Ученик еретика | страница 45



— Я не посягаю на власть епископа Клинтонского, — поспешно заверил Герберт, которого явно раздражало, что приходится отстаивать собственную позицию. — Если обвинение окажется обоснованным, разумеется, мы должны уведомить епископа. Но мы обязаны проверить факты, покуда память свидетелей свежа, и записать все показания. Нельзя терять времени. Отец настоятель, я убежден, что слушание дела надо начать немедленно.

— Согласен, — сухо сказал аббат. — И если обвинение сделано со злым умыслом либо по недоразумению, мы не будем оповещать епископа, чтобы не досаждать ему пустяками и не заставлять тратить время даром.
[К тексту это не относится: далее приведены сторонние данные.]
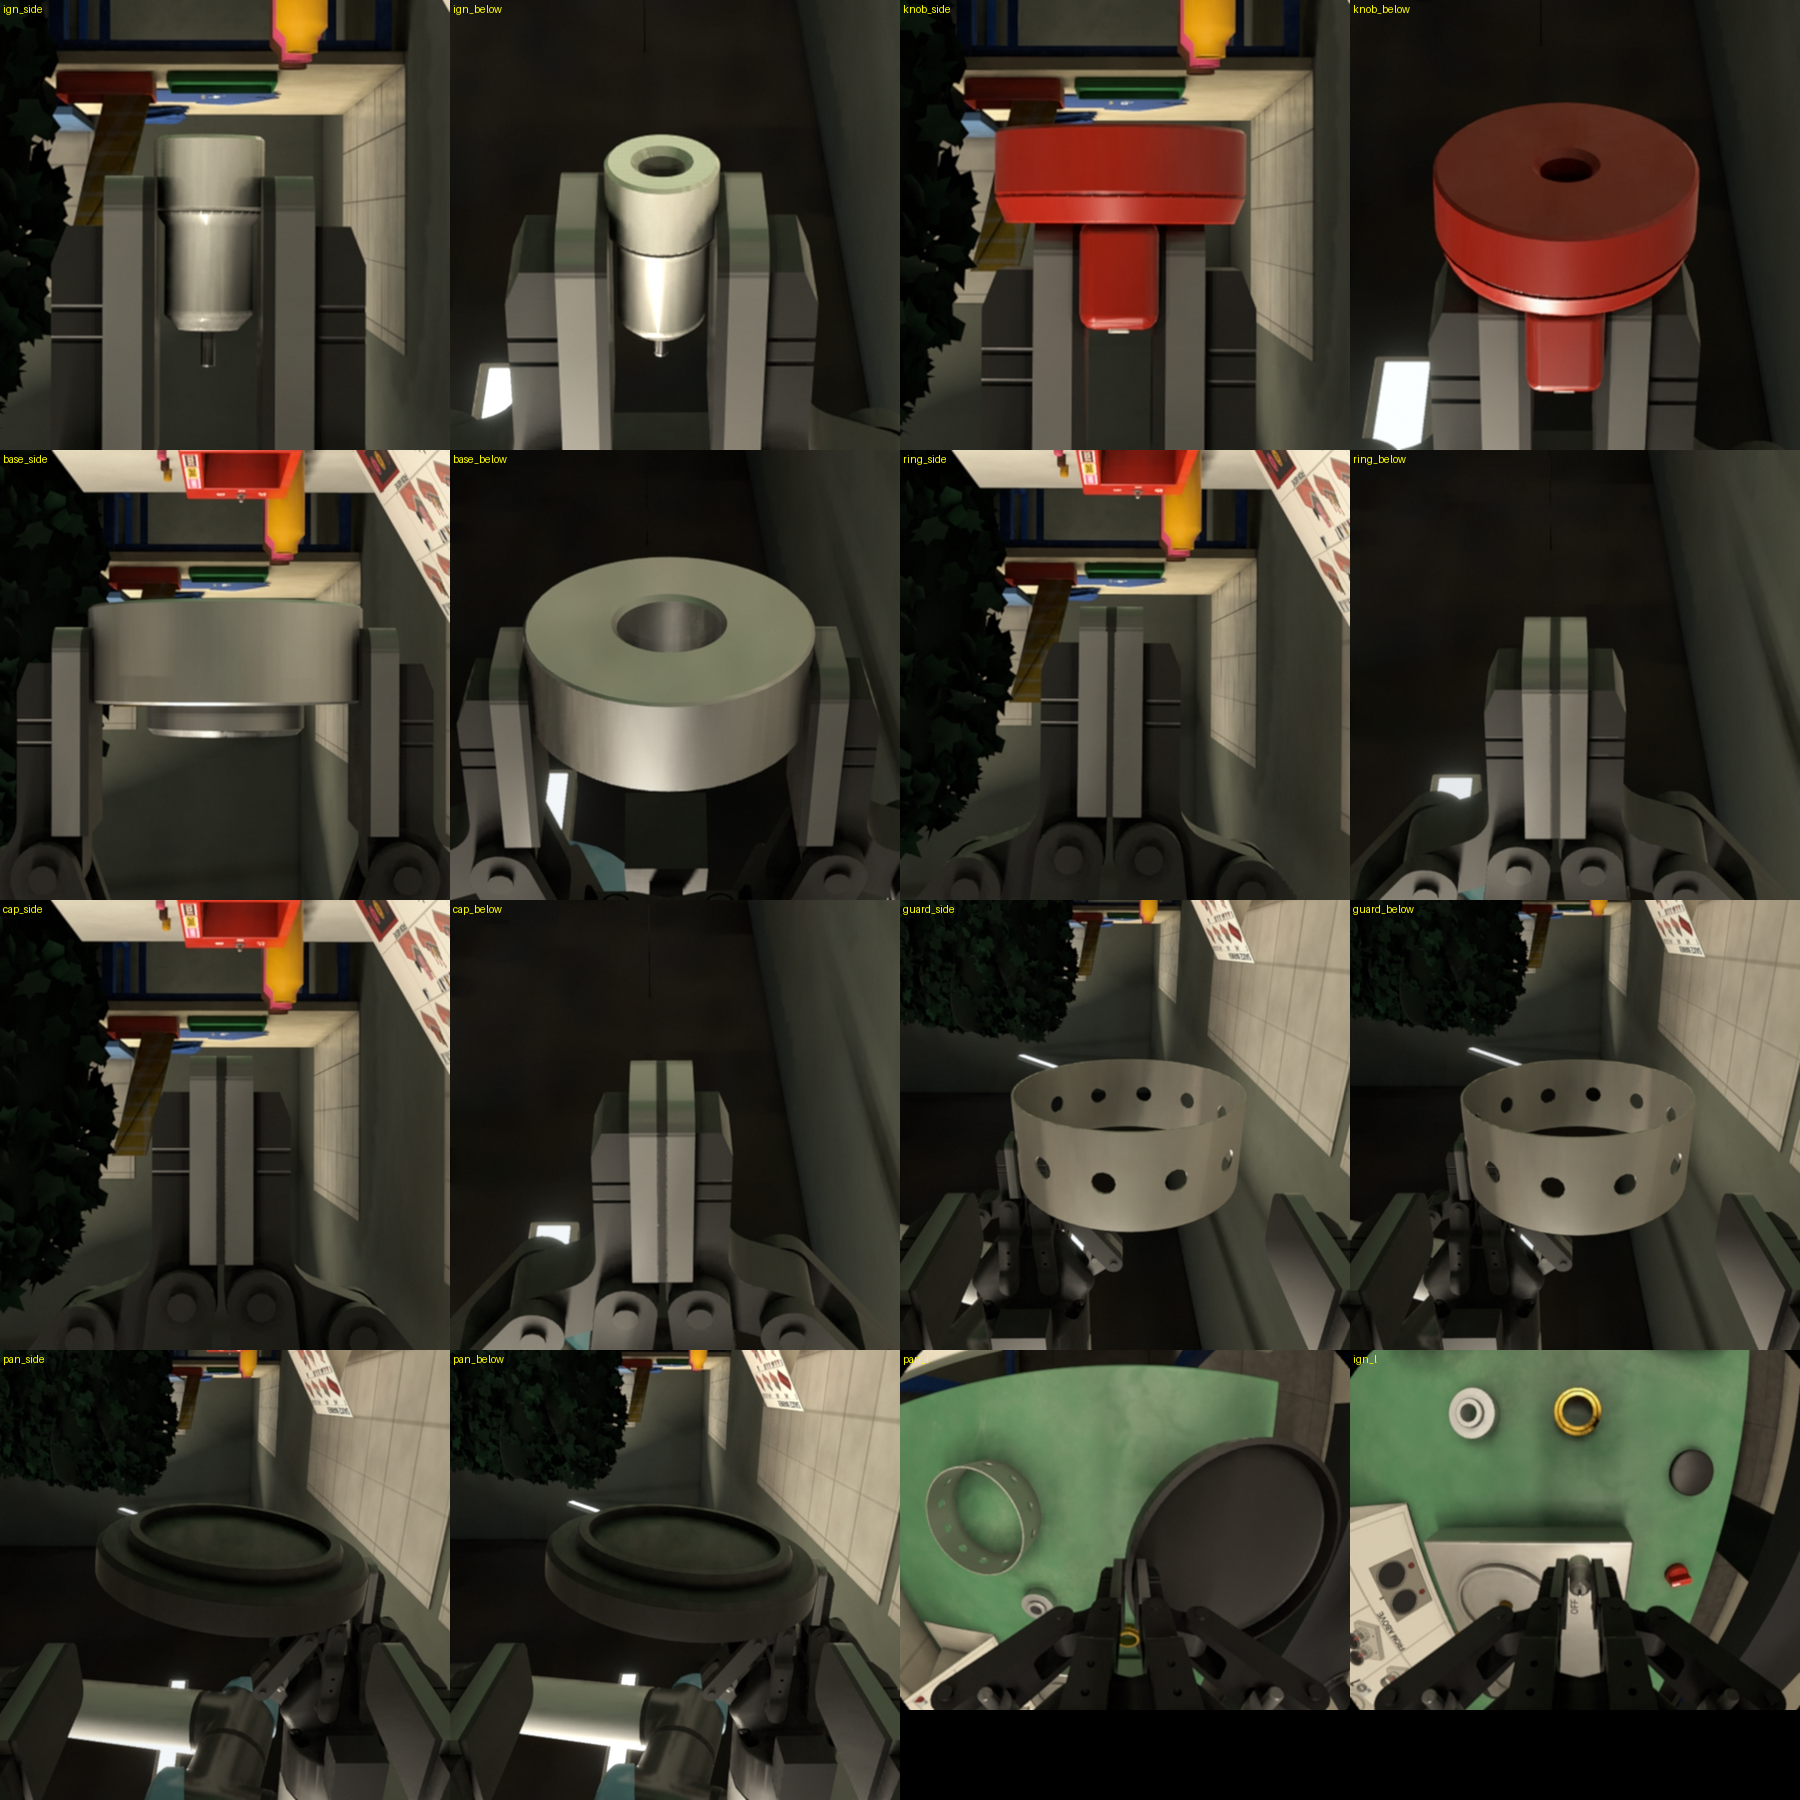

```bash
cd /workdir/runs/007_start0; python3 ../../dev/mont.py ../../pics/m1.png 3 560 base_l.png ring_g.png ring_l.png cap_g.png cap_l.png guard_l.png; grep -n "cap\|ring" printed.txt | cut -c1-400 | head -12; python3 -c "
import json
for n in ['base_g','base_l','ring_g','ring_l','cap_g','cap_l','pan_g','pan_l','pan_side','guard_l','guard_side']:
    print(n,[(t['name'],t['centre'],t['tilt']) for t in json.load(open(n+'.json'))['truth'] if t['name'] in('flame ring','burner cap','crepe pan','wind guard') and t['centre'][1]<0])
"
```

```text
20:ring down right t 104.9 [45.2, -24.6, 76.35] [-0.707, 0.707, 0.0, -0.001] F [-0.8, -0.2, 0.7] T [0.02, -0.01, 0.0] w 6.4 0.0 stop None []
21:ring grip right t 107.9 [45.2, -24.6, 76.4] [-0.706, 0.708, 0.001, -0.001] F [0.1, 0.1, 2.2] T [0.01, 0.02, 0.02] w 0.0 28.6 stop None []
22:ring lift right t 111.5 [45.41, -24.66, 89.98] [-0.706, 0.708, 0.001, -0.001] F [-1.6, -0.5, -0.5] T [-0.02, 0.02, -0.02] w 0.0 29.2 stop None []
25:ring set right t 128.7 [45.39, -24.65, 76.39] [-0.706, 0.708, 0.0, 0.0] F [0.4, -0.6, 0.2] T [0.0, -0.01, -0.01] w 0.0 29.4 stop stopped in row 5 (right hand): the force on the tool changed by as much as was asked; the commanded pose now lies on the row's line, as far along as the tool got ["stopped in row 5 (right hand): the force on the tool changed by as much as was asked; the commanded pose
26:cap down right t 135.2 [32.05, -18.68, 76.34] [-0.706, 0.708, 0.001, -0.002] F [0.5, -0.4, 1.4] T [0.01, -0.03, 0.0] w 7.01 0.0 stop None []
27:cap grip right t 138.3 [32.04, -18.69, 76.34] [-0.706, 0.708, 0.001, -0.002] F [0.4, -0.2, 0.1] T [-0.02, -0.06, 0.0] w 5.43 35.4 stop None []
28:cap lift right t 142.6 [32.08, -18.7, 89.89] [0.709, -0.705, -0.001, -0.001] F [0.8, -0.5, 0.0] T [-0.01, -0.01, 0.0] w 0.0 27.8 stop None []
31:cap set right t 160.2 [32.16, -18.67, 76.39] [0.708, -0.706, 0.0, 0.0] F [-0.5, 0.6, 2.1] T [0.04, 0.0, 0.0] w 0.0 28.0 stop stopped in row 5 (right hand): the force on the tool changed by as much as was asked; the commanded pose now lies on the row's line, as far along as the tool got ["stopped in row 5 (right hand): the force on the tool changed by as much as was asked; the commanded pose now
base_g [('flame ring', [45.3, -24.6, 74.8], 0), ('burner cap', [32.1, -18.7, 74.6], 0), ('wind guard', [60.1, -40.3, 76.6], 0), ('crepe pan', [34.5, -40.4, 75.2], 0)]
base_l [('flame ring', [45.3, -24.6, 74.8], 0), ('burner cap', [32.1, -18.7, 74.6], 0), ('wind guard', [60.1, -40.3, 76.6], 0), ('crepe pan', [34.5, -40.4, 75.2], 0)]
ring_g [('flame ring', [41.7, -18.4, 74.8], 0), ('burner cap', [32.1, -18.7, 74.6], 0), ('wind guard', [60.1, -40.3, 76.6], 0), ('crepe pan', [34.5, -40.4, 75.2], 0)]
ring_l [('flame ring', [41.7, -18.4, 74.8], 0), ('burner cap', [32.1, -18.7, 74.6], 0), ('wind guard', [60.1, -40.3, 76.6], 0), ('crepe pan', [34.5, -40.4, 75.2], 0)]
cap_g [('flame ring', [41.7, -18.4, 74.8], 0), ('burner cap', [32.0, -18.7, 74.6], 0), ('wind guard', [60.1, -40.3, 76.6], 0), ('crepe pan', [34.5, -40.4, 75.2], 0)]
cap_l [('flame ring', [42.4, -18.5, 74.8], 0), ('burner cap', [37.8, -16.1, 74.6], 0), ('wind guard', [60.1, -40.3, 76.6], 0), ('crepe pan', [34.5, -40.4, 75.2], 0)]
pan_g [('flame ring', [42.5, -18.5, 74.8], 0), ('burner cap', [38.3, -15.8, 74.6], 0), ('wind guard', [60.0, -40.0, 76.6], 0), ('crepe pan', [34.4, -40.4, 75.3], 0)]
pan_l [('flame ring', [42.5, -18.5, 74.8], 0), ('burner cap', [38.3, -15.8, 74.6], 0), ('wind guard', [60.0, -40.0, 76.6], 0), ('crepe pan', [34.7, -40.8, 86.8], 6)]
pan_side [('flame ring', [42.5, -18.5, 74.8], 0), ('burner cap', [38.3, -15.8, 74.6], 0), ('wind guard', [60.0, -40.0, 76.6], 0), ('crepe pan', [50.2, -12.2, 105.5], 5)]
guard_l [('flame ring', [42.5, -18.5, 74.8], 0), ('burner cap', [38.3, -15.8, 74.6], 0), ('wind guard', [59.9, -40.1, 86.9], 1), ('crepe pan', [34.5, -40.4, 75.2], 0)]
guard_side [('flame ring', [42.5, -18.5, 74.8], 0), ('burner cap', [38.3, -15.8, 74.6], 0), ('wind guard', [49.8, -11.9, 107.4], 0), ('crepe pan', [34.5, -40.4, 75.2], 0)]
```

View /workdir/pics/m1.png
Надеюсь, у нас достанет здравого смысла, чтобы отличить безобидные рассуждения от злонамеренных искажений.

По мнению Кадфаэля, аббат вполне ясно выразил свою точку зрения на дело в целом, и, хотя Герберту не терпелось заявить, что даже безобидные размышления мирян о вере не приводят к добру, каноник промолчал, покрепче стиснув зубы; нетрудно было догадаться, какого он мнения о взглядах и характере аббата и насколько считает его пригодным к занимаемой должности. Среди священнослужителей неприязнь может вспыхнуть с той же легкостью, что и среди людей, не облеченных саном, а эти два клирика отличались друг от друга, как день от ночи.

— Прекрасно, — сказал Радульфус, обводя собрание властным взглядом. — Итак, далее. Сегодняшнее заседание капитула откладывается. Проведем его, когда позволит время. Брат Ричард и брат Ансельм, позаботьтесь, чтобы все молодые монахи и послушники занялись полезными делами, и пригласите на капитул тех трех — пастуха Конана, девицу Фортунату и обвиняемого. Обвинитель, насколько я понимаю, — обратился он к Жерому, — уже здесь и дожидается за дверью.

Брат Жером все это время скромно держался позади приора: хотя он и был уверен в своей правоте, он все же сомневался, что аббат взглянет на его поступок одобрительно. Расценив слова аббата как поощрение, Жером приободрился

— Да, святой отец. Привести его?

— Нет, — ответил аббат. — Пусть сначала придет обвиняемый. И пусть обвинитель открыто заявит, в чем он его обличает.


Илэйв и Фортуната вошли в зал капитула бок о бок, их открытые лица выражали недоумение и любопытство: ни юноша, ни девушка не подозревали, зачем их сюда пригласили. Фортуната присутствовала при том вечернем разговоре, когда Илэйв отважился на опрометчивое высказывание, и теперь ее рассматривали как свидетельницу, но Кадфаэлю было ясно, что в душе девушки не было и тени осуждения Илэйва, — только то, что они держались вместе, уже говорило само за себя. Ни один из них не испытывал тревожных предчувствий, и потому обвинение должно было грянуть как гром среди ясного неба не только для Илэйва, но и для Фортунаты. Кадфаэль, втайне сочувствуя им, подумал о том, что в лице девушки Герберт обретет не только безучастную, но даже враждебно настроенную против себя свидетельницу. Кадфаэль также заметил, что и от аббата Радульфуса не ускользнуло то, как они вошли с открытыми лицами, и то, как с улыбкой обменялись вопрошающими взглядами, прежде чем приветствовать столь почтенное собрание, возглавляемое двумя прелатами. Оба спокойно ждали объяснений.